From Prof. David R. Finkelstein’s book Quantum Relativity pg. 21-2 and 380-2
"1.2.3 Time
As a corollary of quantum bimodality, there is a basic difference between the time concepts of quantum and classical physics.
In classical physics we can imagine that we know everything about the system at every value of the time, as though by continuous observation. The classical time parameter t is a real time, at least in imagination.
In quantum physics we recognize that we learn something about the system at just two times in every experiment, the beginning and the end. If we learn something about the system at a different time, that ends one experiment and starts another. Pictures that may seem to show how a quantum system evolves over an interval of time actually show the results of many experiments of different duration, not one continuous experiment. Where classical physics imagined that it operated in real time, quantum physics operates in sample time.
By inventing and applying the differential calculus, Newton succeeded in describing how a particle is at every instant. Newtonian motion is a continuous sequence of states of being in real time. In renouncing both states and real time, quantum physics dismantles Newton’s great construction.

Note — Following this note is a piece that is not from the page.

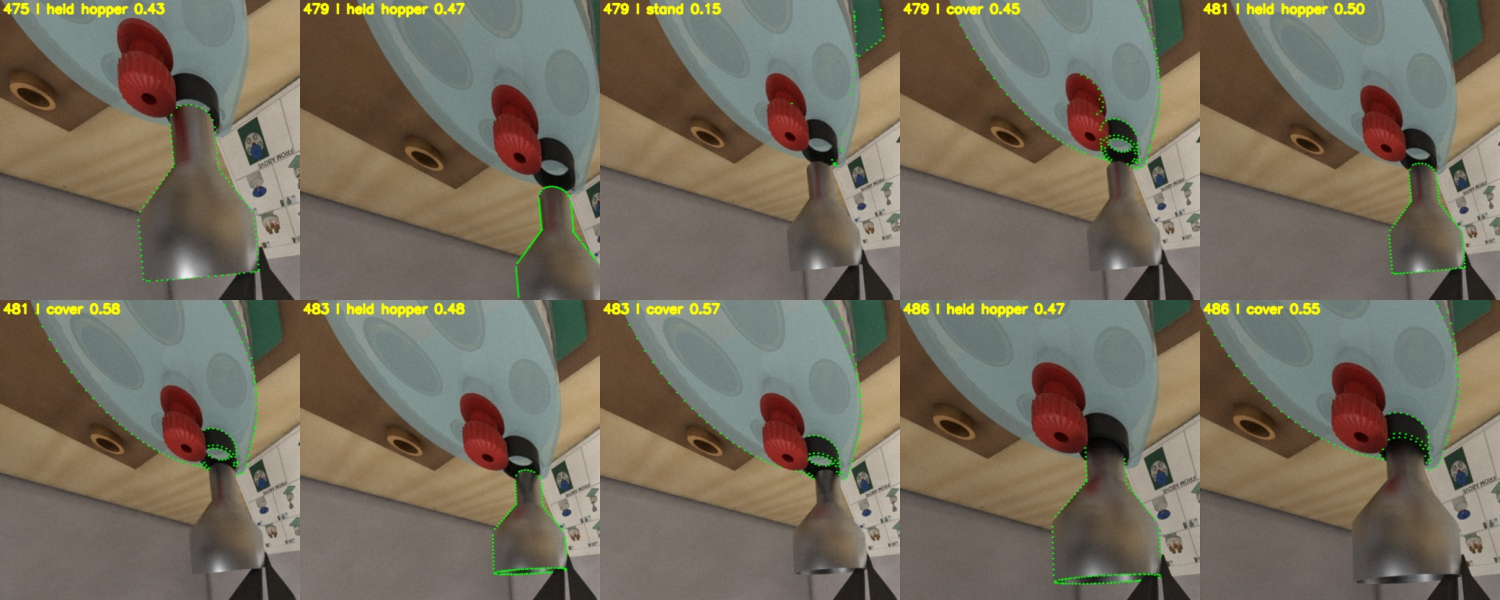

Within the bimodal sample time of quantum theory there is still room for many conceptions of time. Natural languages incorporate other assumptions about time in their tense structure besides unimodality, such as the existence and absoluteness of the classes of past, present and future events at each time. Some of these assumptions are modified in classical spacetime theories and others in quantum theories. We deal in this work with two forms of dynamics, termed sequential and distributed, developed for particles and fields respectively.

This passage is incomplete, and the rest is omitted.